Leo’s most monumental mistake was indicating that the Niger River flows from east to west, when in fact it flows from west to east. Leo also claims to have followed the Niger clear across Sudanic Africa, which represents a lot of river watching. Unfortunately, the Niger does not flow across Sudanic Africa, not even halfway. In 1521, Pope Leo X died, and the next pope was not interested in such matters. So Leo left to teach Arabic at the University of Bologna, returning to Rome in 1526 to finish his manuscript.

Details of Leo’s later life are somewhat hazy. Reports indicate either that he stayed in Rome or that he relocated in Tunis. Most likely, he returned to Fez in 1528 and converted back to Islam.

Significance

Leo Africanus could have hardly imagined the impact of his work. To a Europe that was rediscovering geographical knowledge, his book suddenly and profoundly increased the available data on the African interior. William Shakespeare is said to have used Leo as his inspiration for writing Othello, the Moor of Venice (pr. 1604).

Leo’s description of the Western Sudan remained a kind of geographical dogma until the explorations of Mungo Park, René-Auguste Caillié, and Heinrich Barth in the eighteenth and nineteenth centuries. In particular, Europeans never forgot Leo’s descriptions of 1,300-pound plates and scepters of gold. Despite his inadequacies, however, and if handled with care, Leo’s work still can be used profitably for a historical look at the geography of West Africa.

Bibliography

Andrea, Bernadette. “Assimilation or Dissimulation? Leo Africanus’s ’Geographical Historie of Africa’ and the Parable of Amphibia.” Ariel 32, no. 3 (July, 2001): 7-29. Much of the work on Leo has been done in the field of literary criticism rather than history. Although somewhat burdened by jargon, this article is useful in providing a survey of the treatment of Leo in the study of postcolonial theory.

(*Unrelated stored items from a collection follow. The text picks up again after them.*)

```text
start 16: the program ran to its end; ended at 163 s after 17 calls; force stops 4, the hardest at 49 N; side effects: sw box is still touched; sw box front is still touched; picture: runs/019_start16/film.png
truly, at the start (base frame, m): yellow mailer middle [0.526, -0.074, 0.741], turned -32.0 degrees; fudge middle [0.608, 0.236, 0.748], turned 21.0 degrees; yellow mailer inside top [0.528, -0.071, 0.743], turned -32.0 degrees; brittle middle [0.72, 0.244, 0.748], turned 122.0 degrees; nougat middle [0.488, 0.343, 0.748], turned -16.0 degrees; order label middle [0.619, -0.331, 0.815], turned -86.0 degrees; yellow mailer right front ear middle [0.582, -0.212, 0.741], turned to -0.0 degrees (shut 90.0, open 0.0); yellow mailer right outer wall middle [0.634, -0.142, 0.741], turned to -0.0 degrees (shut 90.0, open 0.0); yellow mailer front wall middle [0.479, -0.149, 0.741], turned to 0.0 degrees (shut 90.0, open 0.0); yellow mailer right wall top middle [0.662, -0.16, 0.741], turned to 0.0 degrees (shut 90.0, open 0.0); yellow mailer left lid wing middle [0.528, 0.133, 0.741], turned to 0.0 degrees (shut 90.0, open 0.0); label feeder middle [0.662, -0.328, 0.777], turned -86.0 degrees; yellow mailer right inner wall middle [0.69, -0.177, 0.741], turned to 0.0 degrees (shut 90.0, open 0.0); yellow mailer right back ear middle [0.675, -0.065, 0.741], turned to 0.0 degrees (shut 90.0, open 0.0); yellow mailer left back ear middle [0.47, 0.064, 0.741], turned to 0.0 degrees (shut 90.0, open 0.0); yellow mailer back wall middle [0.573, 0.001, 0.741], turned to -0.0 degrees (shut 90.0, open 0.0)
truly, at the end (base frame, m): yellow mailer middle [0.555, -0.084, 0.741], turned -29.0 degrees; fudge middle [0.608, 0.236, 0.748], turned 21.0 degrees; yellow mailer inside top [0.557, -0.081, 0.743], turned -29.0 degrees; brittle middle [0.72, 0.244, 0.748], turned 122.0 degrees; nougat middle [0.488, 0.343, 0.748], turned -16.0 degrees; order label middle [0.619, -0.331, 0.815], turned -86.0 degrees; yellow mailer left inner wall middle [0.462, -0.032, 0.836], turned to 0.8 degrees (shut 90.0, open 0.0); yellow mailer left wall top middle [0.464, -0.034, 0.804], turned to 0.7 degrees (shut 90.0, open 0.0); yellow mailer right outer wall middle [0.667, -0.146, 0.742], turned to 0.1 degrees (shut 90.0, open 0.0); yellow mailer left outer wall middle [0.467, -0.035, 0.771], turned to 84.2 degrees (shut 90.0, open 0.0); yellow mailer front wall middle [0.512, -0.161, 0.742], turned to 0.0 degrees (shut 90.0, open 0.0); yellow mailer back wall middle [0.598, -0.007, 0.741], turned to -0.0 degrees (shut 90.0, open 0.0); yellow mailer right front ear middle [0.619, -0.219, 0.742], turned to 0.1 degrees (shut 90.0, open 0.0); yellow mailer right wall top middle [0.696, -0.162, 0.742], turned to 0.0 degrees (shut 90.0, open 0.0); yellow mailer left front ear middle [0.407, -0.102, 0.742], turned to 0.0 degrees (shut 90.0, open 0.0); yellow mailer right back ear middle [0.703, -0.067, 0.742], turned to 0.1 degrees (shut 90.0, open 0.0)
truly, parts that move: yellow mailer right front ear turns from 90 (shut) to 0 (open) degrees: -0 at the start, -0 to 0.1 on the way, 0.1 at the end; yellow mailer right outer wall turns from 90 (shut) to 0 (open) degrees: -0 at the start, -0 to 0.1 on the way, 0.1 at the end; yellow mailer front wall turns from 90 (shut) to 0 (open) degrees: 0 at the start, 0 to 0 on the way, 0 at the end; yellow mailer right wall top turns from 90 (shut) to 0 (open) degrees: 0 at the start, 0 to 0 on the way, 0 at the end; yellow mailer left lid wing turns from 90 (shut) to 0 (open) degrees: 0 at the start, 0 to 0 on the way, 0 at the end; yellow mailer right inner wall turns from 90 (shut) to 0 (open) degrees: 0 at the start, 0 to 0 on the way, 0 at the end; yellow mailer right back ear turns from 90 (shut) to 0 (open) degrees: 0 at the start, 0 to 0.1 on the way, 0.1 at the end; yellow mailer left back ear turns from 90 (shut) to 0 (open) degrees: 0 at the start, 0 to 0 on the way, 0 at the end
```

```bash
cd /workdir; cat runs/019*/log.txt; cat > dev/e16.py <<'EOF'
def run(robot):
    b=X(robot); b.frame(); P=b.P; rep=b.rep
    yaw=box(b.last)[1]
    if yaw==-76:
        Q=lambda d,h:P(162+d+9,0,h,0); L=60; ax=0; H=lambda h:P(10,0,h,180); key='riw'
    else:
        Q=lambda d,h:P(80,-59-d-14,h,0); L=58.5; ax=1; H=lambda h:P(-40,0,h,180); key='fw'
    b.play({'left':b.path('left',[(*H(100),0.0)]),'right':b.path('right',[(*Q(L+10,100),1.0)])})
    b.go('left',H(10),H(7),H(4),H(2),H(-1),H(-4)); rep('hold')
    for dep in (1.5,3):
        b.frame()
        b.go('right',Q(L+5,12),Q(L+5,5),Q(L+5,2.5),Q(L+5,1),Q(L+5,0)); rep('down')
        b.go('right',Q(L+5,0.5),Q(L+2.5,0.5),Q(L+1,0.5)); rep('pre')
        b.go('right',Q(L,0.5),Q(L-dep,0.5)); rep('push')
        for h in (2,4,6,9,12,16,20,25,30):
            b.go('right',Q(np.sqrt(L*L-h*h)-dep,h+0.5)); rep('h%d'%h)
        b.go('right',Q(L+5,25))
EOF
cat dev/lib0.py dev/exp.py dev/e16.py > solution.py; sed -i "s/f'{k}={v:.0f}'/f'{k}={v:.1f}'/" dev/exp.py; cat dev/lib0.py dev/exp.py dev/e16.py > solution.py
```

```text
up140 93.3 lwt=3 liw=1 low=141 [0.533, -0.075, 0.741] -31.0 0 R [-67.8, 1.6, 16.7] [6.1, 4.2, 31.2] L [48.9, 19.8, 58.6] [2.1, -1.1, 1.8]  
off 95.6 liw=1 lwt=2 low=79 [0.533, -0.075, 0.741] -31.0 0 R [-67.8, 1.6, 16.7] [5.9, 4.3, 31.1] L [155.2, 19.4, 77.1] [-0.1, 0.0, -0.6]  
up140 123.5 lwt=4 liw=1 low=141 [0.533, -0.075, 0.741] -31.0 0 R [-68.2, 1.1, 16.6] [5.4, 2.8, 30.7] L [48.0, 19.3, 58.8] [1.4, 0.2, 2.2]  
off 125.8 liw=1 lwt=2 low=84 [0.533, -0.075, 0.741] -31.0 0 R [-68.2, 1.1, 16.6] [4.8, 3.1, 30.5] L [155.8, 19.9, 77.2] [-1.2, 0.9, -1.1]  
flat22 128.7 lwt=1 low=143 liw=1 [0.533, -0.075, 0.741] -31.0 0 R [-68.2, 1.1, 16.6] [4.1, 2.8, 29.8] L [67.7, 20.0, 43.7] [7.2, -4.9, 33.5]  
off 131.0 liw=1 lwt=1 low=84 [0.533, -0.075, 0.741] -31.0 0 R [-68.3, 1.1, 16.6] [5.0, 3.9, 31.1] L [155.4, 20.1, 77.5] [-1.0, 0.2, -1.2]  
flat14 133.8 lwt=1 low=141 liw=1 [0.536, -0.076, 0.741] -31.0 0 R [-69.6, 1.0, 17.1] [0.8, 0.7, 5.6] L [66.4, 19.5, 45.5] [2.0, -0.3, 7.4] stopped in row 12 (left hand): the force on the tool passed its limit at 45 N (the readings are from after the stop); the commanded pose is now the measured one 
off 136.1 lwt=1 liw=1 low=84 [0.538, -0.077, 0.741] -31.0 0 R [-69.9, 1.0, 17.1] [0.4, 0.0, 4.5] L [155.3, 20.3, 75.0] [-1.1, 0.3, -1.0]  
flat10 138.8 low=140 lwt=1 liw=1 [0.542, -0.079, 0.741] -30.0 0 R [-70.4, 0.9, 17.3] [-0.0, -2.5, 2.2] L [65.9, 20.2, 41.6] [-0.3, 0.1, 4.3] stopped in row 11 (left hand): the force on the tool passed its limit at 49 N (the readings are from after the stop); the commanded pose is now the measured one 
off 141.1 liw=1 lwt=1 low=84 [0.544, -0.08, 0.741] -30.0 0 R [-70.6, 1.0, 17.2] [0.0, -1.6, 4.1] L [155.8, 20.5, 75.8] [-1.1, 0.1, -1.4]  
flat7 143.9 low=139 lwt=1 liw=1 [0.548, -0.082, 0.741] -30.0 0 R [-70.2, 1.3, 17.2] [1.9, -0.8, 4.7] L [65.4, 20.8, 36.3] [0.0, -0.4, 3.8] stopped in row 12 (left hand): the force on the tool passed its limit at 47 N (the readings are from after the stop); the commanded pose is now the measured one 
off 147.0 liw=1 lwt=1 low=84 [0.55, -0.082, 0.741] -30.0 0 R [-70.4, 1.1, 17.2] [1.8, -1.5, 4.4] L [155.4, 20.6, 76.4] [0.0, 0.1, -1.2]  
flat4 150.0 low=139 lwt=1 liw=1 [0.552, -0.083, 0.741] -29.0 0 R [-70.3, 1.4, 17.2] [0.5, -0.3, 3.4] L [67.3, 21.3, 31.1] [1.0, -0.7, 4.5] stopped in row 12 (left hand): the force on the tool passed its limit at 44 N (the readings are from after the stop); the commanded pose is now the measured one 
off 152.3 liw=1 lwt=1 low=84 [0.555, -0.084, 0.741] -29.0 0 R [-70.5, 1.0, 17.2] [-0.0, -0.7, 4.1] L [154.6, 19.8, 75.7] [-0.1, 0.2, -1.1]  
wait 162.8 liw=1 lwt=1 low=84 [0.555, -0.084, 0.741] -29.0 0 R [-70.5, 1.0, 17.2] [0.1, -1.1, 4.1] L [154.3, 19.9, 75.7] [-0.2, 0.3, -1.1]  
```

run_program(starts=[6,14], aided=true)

Fisher, Humphrey J. “Leo Africanus and the Songhay Conquest of Hausaland.” International Journal of African Historical Studies 11, no. 1 (1978): 86-112. Perhaps the best critical examination of Leo’s work from a skeptical point of view. Provides a good warning sign for those who might be tempted to use Leo’s work without due care.

Leo Africanus. The History and Description of Africa and of the Notable Things Therein Contained. Translated by John Pory, edited by Robert Brown. 3 vols. New York: Burt Franklin, 1974. A full-length translation in English first published in 1600 and still in quaint Elizabethan linga. Pory has added much of his own information. The editor (from an 1896 edition) provides a lengthy introduction to Leo and his work.

Masonen, Pekka. The Negroland Revisited: Discovery and Invention of the Sudanese Middle Ages. Helsinki, Finland: Annales Academiae Scientiarun Fennicae Humaniora, 2000. Chapter 4 of this book provides the best summary in English of what is known and not known about the life of Leo.

Zhiri, Oumelbanine. “Leo Africanus, Translated and Betrayed.” In The Politics of Translation in the Middle Ages and the Renaissance, edited by Renate Blumenfeld-Kosinski, Luise von Flotow, and Daniel Russell. Ottawa, Canada: University of Ottawa Press, 2001. This study shows how Leo’s original work was changed and speculates on possible reasons for the changes.